Por Jesús Chávez Marín
Esta madrugada fue distinta porque regresaste; venías derrotada como en un tango de rompe y rasga, pero a pesar de todo hermosa. Luego de tres años me había cansado de esperarte y ahora, cuando sin pena ni gloria han pasado estos meses de resignación, apareces donde menos lo hubiera imaginado: en la presa El Rejón, caminando hacia mí en el horizonte de las 6 de la mañana.
―No te asustes, Ismael. Nomás te vine a saludar, ya mañana me regreso para el otro lado; la pensé mucho para buscarte, pero ya ves, me ganó la tentación. Como siempre, ya sabes.
―No te apures por eso, Rosalba; jamás has estado ni estarás para asustar a nadie, solo que la sorpresa de verte luego de tanto tiempo, y precisamente en este parque y a estas horas, me dejó un poco desconcertado. Creí que ya jamás te iba a mirar en lo que me resta de vida.
Pero allí estabas, en el frío de enero, tu cabellera oscura caía como una bandera de seda sobre tu espalda, tus ojos color caoba me enfocaban con cariño y compasión, sin una pizca de arrepentimiento por haberme abandonado de la noche a la mañana luego de cinco años de amor eterno.

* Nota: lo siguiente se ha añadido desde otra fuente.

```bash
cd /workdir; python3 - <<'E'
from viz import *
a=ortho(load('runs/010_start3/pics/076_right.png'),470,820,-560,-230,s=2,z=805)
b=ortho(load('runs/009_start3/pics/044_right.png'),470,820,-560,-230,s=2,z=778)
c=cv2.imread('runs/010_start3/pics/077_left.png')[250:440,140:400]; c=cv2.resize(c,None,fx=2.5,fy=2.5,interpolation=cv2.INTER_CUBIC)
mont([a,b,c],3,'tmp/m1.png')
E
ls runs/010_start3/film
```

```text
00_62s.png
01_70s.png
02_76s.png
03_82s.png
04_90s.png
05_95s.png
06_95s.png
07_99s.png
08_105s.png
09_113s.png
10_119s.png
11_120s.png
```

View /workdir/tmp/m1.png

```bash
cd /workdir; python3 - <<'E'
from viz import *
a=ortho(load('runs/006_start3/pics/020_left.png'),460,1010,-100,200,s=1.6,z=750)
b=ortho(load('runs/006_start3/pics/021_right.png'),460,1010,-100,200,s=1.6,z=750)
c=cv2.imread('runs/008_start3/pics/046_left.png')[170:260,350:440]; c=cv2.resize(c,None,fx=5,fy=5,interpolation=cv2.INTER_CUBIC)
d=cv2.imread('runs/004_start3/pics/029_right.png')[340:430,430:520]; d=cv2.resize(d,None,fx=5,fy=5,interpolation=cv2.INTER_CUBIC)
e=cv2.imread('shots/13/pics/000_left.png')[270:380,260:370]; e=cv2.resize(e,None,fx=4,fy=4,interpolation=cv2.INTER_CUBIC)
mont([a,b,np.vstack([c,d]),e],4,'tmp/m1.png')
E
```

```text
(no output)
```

―¿Y ya no querías verme nunca?
―Pues mira, todavía hace un año te vi todos los días en mi pensamiento y en alguna de las miles de fotos que te tomé en aquel entonces. Aunque no lo creas, las mandé imprimir todas en Fotográficos Ayala y todavía las guardo como reliquias sagradas. Era tu más rendido adorador a pesar de que me traicionaste.
―Yo no te traicioné. Lo que pasa es que tú nunca quisiste comprometerte como es debido. Tú y yo jamás íbamos a llegar más adelante y yo quería casarme, quería estabilidad y compromiso. Eso siempre te lo dejé bien claro.
―Como sea. Todo eso ya me importa muy poquito. Resultaría ridículo que a estas alturas nos pusiéramos a discutir de lo ya pasó, de lo que pudo haber sido y no fue. Creo que desde el primer día, desde aquella vez en la cima del Cerro Coronel, te diste cuenta muy bien que yo te quise, que yo te amaba con toda el alma, y sabes que siempre fue así. Y lo fue también mucho tiempo después de que te fuiste con tu esposo norteamericano, del que te divorciaste a los dos meses.
―Tienes razón. Ya para qué hablamos de todo eso. Solo vine a saludarte, Ismael. Por cariño, por los recuerdos, por el pasado. También por aquella canción de Roberto Carlos: para saber qué será de ti.
Lo que más me impresionó de tu visita fue que en verdad ya me había curado de ansiarte, de recordarte con dolor, con ese dolor que era lo único que me quedaba de ti y que por eso lo cultivaba y, podría decirse, disfrutaba. No que ahora ya me fueras indiferente. Pude sentir el cariño que siempre te tuve, desde cuando fuimos amigos y luego una pareja tan intensa; la ternura de mirar tu cara hermosa en el marco de esa melena negra, ahora con algunos hilitos grises del tiempo. También me sorprendió hallar en mi pensamiento alguna leve satisfacción por mirarte derrotada y sin esperanzas, esta alevosa sensación de venganza de la cual me apropiaba sin querer.